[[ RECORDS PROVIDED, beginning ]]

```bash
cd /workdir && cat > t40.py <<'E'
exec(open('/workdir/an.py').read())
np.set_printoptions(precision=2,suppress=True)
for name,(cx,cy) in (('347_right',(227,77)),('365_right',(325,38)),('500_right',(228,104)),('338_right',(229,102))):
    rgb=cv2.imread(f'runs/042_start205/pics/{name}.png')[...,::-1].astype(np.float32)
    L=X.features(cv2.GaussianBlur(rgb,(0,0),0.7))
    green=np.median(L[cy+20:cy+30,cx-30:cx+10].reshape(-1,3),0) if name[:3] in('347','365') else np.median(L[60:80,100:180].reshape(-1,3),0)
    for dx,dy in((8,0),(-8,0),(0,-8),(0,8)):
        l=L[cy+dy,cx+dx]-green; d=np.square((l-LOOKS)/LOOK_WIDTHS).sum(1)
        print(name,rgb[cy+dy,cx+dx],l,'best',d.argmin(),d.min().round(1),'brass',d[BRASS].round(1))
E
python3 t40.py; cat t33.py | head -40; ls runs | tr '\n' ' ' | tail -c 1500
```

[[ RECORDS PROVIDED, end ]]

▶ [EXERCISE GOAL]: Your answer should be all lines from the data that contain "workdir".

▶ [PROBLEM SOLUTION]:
cd /workdir && cat > t40.py <<'E'
exec(open('/workdir/an.py').read())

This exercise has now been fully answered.